Look left
2 months past. 2 months of traveling this well-trodden path. 2 months of chasing a dream, one of thousands on a great migration northward. 2 months and 884 miles lie behind, when I look to the left. 2 months of trail towns, of benefiting from the generosity of others, of forming relationships in an unhurried way that, perhaps fleeting feels profound.
1/6 of a journey around the sun spent on a journey through a country, I have an opportunity to reflect. I can look back over mountains climbed, like Tray Mountain in the rain or Wesser Bald at night to outrun the rain, sunset and Sam on Clingman’s Dome, and frost up Big Bald. I can think of books – How to Be Perfect, Monkey Wrench Gang, Braiding Sweetgrass, and Democracy in America, plus dozens of Volts podcast episodes. I remember conversations that were most meaningful to me. I remember the funny parts, like every interaction with the Maine girls or today, when I licked my bowl out thinking it had chocolate shavings. It was dirt. Iām glad that I kept these journal entries to capture and preserve all of this.
Look right
Some 2 months ahead. When I look right toward the long list of things that I want to write, of towns and delis I will find adjacent to the trail, of family members and friends I will meet up (several in the upcoming two weeks), I feel potential. I see a blank page unwritten, an open space on the map untraveled, empty dates on the calendar unfilled. The 1300 miles ahead represent an opportunity for learning and growth to unfold, not of its own accord but by living in the moment and using each moment for a worthwhile aim. Time out here is not fruitless.
Look left again
Nor is it easy. Looking left, flipping through my photo catalog, it appears every bit of trail is a nice view or a fine forest. Not the case. The long rocky climbs or repetitive ridge walks, the rainy days and cold winds instilled no desire or hindered any opportunity to capture something in a photograph. Yet some of those moments will remain the most vivid, the most important in my memory.
Why am I crossing the street?
A prosaic literal reason. I find myself crossing the street a lot more. The Blue Ridge Parkway, now Skyline Drive in Shenandoah, likes to meander across my path every so often. Each crossing is a reminder to stay in the moment, looking left to reflect on the journey to this point looking right to dimly anticipate the future.
Otherwise, Shenandoah National Park, feels no different thus far than the preceding ridges. It is quiet, except when the whippoorwills call or the squirrels rustle the leaves. I hear there is free National Park entry this Saturday for Earth Day. Personally, I do not look forward to this at all.
Leaving another trail town
Waynesboro was a major checkpoint along the trail, a large town I loved. It was friendly and felt more vibrant other trail towns, perhaps from size. Intriguingly, I saw today a map of changes in population within the state of Virginia since 2020. Broadly, the northern part of Virginia has grown in population while the southern part has lost population. If population is a proxy for vibrancy, and I think it crudely is, then I have entered the more vibrant half of this long state, which altogether comprises more than a quarter of the entire Appalachian Trail.

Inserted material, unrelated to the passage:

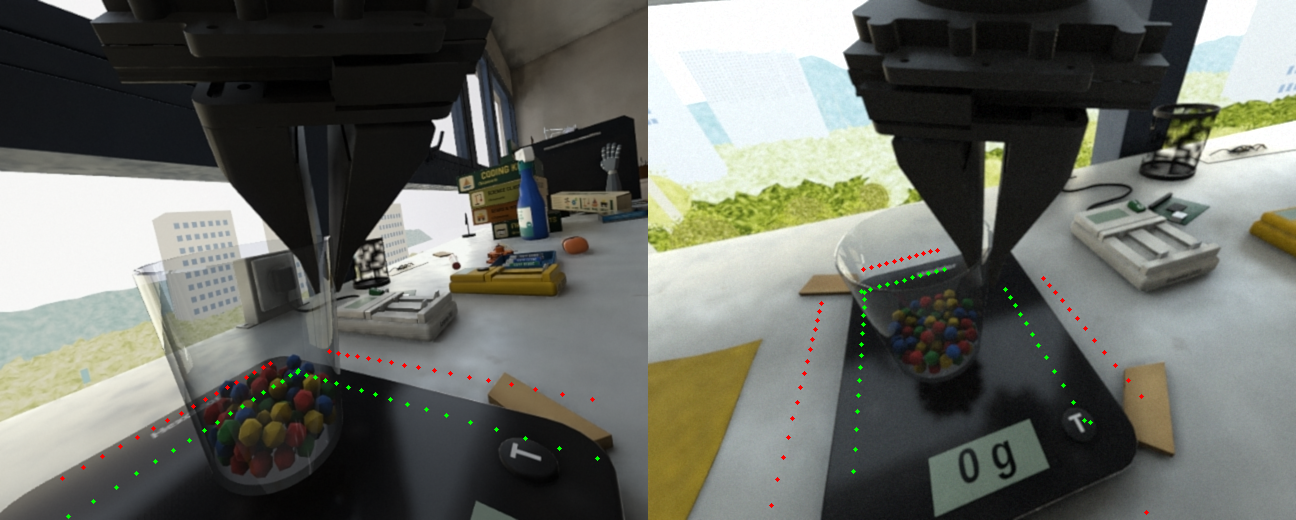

Waynesboro, like Hot Springs and Erwin during my first month, felt like a reset, a chance to eat well and enjoy fruit, to stay indoors and clean everything and resupply myself with gear and food for another phase. Of course, I will resupply food throughout the month, but these fewer, more substantial stops are opportunities to change out the longer-lasting items that wear out: toothbrushes, sunscreen, spork (rip), toilet paper, plastic bags, water filters, or shoes that end up cycling through throughout a thru-hike. These are also opportunities to send things home in an ongoing quest to lighten a pack that seems to grow heavier with each food resupply. This time, I sent home my rain pants and light jacket, calculating that their weight in warm weather was not worth my while.